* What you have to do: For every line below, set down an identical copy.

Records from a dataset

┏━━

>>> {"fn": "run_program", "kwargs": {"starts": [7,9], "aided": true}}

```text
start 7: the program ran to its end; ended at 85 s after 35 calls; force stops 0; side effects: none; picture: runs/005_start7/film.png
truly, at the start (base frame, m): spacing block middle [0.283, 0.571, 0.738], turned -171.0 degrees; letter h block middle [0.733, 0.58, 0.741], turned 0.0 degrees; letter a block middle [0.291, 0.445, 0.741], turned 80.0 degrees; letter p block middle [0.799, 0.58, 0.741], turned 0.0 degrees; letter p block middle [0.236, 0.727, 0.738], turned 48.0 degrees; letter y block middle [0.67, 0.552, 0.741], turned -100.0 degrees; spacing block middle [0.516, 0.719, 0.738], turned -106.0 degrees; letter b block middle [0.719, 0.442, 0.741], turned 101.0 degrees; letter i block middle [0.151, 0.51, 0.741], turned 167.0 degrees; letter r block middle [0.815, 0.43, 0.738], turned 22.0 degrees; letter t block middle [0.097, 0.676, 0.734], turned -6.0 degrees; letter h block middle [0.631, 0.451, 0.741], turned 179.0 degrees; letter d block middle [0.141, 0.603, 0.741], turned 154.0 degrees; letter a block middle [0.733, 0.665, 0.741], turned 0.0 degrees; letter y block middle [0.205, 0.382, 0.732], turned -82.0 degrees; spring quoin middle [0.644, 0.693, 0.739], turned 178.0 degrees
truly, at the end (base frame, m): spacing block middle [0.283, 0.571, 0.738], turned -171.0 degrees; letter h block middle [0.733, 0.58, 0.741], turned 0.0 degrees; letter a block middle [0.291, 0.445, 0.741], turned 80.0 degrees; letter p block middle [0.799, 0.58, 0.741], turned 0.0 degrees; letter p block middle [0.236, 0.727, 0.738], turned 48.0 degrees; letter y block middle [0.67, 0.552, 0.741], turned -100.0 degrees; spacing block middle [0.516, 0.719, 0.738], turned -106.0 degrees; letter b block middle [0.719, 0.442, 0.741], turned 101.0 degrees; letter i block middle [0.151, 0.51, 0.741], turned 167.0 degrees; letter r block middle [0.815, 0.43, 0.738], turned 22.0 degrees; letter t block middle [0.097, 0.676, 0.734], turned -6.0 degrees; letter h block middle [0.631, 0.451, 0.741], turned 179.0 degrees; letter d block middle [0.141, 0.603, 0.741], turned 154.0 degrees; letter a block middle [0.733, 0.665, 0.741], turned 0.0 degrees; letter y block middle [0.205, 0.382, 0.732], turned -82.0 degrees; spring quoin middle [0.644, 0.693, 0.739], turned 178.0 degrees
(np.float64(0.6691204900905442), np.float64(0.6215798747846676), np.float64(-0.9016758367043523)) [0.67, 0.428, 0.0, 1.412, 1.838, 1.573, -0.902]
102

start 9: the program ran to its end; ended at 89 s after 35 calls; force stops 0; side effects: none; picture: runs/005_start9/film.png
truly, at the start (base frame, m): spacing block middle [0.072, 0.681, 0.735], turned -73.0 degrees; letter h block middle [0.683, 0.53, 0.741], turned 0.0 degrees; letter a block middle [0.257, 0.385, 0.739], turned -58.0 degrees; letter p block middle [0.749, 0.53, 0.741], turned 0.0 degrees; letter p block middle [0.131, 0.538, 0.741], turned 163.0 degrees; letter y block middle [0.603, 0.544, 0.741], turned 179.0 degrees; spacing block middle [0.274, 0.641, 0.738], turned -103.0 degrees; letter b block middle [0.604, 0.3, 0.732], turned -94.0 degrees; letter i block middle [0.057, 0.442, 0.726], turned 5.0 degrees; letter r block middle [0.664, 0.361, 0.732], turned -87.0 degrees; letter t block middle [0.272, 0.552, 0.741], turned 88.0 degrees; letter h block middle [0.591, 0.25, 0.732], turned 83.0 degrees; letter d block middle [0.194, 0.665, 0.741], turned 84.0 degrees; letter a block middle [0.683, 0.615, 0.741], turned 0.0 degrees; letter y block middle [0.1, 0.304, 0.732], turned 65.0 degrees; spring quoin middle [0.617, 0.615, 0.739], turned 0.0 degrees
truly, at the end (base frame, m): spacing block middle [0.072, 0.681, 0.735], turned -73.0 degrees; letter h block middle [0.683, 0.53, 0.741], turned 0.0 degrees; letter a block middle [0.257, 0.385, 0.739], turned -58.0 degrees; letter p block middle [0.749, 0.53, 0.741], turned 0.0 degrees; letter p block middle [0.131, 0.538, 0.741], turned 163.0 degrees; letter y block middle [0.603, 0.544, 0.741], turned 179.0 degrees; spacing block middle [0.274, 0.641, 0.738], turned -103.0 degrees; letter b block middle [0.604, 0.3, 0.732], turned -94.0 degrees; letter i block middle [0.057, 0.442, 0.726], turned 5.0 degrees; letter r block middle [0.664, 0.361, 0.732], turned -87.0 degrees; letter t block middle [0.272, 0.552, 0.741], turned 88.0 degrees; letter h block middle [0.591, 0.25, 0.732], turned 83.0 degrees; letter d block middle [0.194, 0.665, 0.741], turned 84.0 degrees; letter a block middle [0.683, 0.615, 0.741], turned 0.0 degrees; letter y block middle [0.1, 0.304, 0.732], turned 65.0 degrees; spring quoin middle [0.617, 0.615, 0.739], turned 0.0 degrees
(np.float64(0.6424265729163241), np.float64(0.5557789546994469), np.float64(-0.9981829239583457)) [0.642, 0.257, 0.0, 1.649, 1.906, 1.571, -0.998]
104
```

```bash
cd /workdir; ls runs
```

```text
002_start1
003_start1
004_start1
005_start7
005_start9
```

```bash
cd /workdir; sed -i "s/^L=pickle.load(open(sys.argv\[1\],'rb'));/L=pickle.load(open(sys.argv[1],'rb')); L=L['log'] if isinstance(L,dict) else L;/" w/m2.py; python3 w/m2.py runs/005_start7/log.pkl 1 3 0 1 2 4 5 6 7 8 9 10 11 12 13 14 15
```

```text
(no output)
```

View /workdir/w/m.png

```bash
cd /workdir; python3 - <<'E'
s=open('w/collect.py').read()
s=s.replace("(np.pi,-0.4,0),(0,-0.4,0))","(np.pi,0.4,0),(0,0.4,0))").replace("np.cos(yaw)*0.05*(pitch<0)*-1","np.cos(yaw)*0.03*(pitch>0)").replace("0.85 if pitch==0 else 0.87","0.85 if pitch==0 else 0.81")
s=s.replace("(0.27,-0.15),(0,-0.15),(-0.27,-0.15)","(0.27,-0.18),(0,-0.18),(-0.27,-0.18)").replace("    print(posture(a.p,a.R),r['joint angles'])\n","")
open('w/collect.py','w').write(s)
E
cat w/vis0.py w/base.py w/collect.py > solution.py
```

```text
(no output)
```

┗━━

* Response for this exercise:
>>> {"fn": "run_program", "kwargs": {"starts": [7,9], "aided": true}}

```text
start 7: the program ran to its end; ended at 85 s after 35 calls; force stops 0; side effects: none; picture: runs/005_start7/film.png
truly, at the start (base frame, m): spacing block middle [0.283, 0.571, 0.738], turned -171.0 degrees; letter h block middle [0.733, 0.58, 0.741], turned 0.0 degrees; letter a block middle [0.291, 0.445, 0.741], turned 80.0 degrees; letter p block middle [0.799, 0.58, 0.741], turned 0.0 degrees; letter p block middle [0.236, 0.727, 0.738], turned 48.0 degrees; letter y block middle [0.67, 0.552, 0.741], turned -100.0 degrees; spacing block middle [0.516, 0.719, 0.738], turned -106.0 degrees; letter b block middle [0.719, 0.442, 0.741], turned 101.0 degrees; letter i block middle [0.151, 0.51, 0.741], turned 167.0 degrees; letter r block middle [0.815, 0.43, 0.738], turned 22.0 degrees; letter t block middle [0.097, 0.676, 0.734], turned -6.0 degrees; letter h block middle [0.631, 0.451, 0.741], turned 179.0 degrees; letter d block middle [0.141, 0.603, 0.741], turned 154.0 degrees; letter a block middle [0.733, 0.665, 0.741], turned 0.0 degrees; letter y block middle [0.205, 0.382, 0.732], turned -82.0 degrees; spring quoin middle [0.644, 0.693, 0.739], turned 178.0 degrees
truly, at the end (base frame, m): spacing block middle [0.283, 0.571, 0.738], turned -171.0 degrees; letter h block middle [0.733, 0.58, 0.741], turned 0.0 degrees; letter a block middle [0.291, 0.445, 0.741], turned 80.0 degrees; letter p block middle [0.799, 0.58, 0.741], turned 0.0 degrees; letter p block middle [0.236, 0.727, 0.738], turned 48.0 degrees; letter y block middle [0.67, 0.552, 0.741], turned -100.0 degrees; spacing block middle [0.516, 0.719, 0.738], turned -106.0 degrees; letter b block middle [0.719, 0.442, 0.741], turned 101.0 degrees; letter i block middle [0.151, 0.51, 0.741], turned 167.0 degrees; letter r block middle [0.815, 0.43, 0.738], turned 22.0 degrees; letter t block middle [0.097, 0.676, 0.734], turned -6.0 degrees; letter h block middle [0.631, 0.451, 0.741], turned 179.0 degrees; letter d block middle [0.141, 0.603, 0.741], turned 154.0 degrees; letter a block middle [0.733, 0.665, 0.741], turned 0.0 degrees; letter y block middle [0.205, 0.382, 0.732], turned -82.0 degrees; spring quoin middle [0.644, 0.693, 0.739], turned 178.0 degrees
(np.float64(0.6691204900905442), np.float64(0.6215798747846676), np.float64(-0.9016758367043523)) [0.67, 0.428, 0.0, 1.412, 1.838, 1.573, -0.902]
102

start 9: the program ran to its end; ended at 89 s after 35 calls; force stops 0; side effects: none; picture: runs/005_start9/film.png
truly, at the start (base frame, m): spacing block middle [0.072, 0.681, 0.735], turned -73.0 degrees; letter h block middle [0.683, 0.53, 0.741], turned 0.0 degrees; letter a block middle [0.257, 0.385, 0.739], turned -58.0 degrees; letter p block middle [0.749, 0.53, 0.741], turned 0.0 degrees; letter p block middle [0.131, 0.538, 0.741], turned 163.0 degrees; letter y block middle [0.603, 0.544, 0.741], turned 179.0 degrees; spacing block middle [0.274, 0.641, 0.738], turned -103.0 degrees; letter b block middle [0.604, 0.3, 0.732], turned -94.0 degrees; letter i block middle [0.057, 0.442, 0.726], turned 5.0 degrees; letter r block middle [0.664, 0.361, 0.732], turned -87.0 degrees; letter t block middle [0.272, 0.552, 0.741], turned 88.0 degrees; letter h block middle [0.591, 0.25, 0.732], turned 83.0 degrees; letter d block middle [0.194, 0.665, 0.741], turned 84.0 degrees; letter a block middle [0.683, 0.615, 0.741], turned 0.0 degrees; letter y block middle [0.1, 0.304, 0.732], turned 65.0 degrees; spring quoin middle [0.617, 0.615, 0.739], turned 0.0 degrees
truly, at the end (base frame, m): spacing block middle [0.072, 0.681, 0.735], turned -73.0 degrees; letter h block middle [0.683, 0.53, 0.741], turned 0.0 degrees; letter a block middle [0.257, 0.385, 0.739], turned -58.0 degrees; letter p block middle [0.749, 0.53, 0.741], turned 0.0 degrees; letter p block middle [0.131, 0.538, 0.741], turned 163.0 degrees; letter y block middle [0.603, 0.544, 0.741], turned 179.0 degrees; spacing block middle [0.274, 0.641, 0.738], turned -103.0 degrees; letter b block middle [0.604, 0.3, 0.732], turned -94.0 degrees; letter i block middle [0.057, 0.442, 0.726], turned 5.0 degrees; letter r block middle [0.664, 0.361, 0.732], turned -87.0 degrees; letter t block middle [0.272, 0.552, 0.741], turned 88.0 degrees; letter h block middle [0.591, 0.25, 0.732], turned 83.0 degrees; letter d block middle [0.194, 0.665, 0.741], turned 84.0 degrees; letter a block middle [0.683, 0.615, 0.741], turned 0.0 degrees; letter y block middle [0.1, 0.304, 0.732], turned 65.0 degrees; spring quoin middle [0.617, 0.615, 0.739], turned 0.0 degrees
(np.float64(0.6424265729163241), np.float64(0.5557789546994469), np.float64(-0.9981829239583457)) [0.642, 0.257, 0.0, 1.649, 1.906, 1.571, -0.998]
104
```

```bash
cd /workdir; ls runs
```

```text
002_start1
003_start1
004_start1
005_start7
005_start9
```

```bash
cd /workdir; sed -i "s/^L=pickle.load(open(sys.argv\[1\],'rb'));/L=pickle.load(open(sys.argv[1],'rb')); L=L['log'] if isinstance(L,dict) else L;/" w/m2.py; python3 w/m2.py runs/005_start7/log.pkl 1 3 0 1 2 4 5 6 7 8 9 10 11 12 13 14 15
```

```text
(no output)
```

View /workdir/w/m.png

```bash
cd /workdir; python3 - <<'E'
s=open('w/collect.py').read()
s=s.replace("(np.pi,-0.4,0),(0,-0.4,0))","(np.pi,0.4,0),(0,0.4,0))").replace("np.cos(yaw)*0.05*(pitch<0)*-1","np.cos(yaw)*0.03*(pitch>0)").replace("0.85 if pitch==0 else 0.87","0.85 if pitch==0 else 0.81")
s=s.replace("(0.27,-0.15),(0,-0.15),(-0.27,-0.15)","(0.27,-0.18),(0,-0.18),(-0.27,-0.18)").replace("    print(posture(a.p,a.R),r['joint angles'])\n","")
open('w/collect.py','w').write(s)
E
cat w/vis0.py w/base.py w/collect.py > solution.py
```

```text
(no output)
```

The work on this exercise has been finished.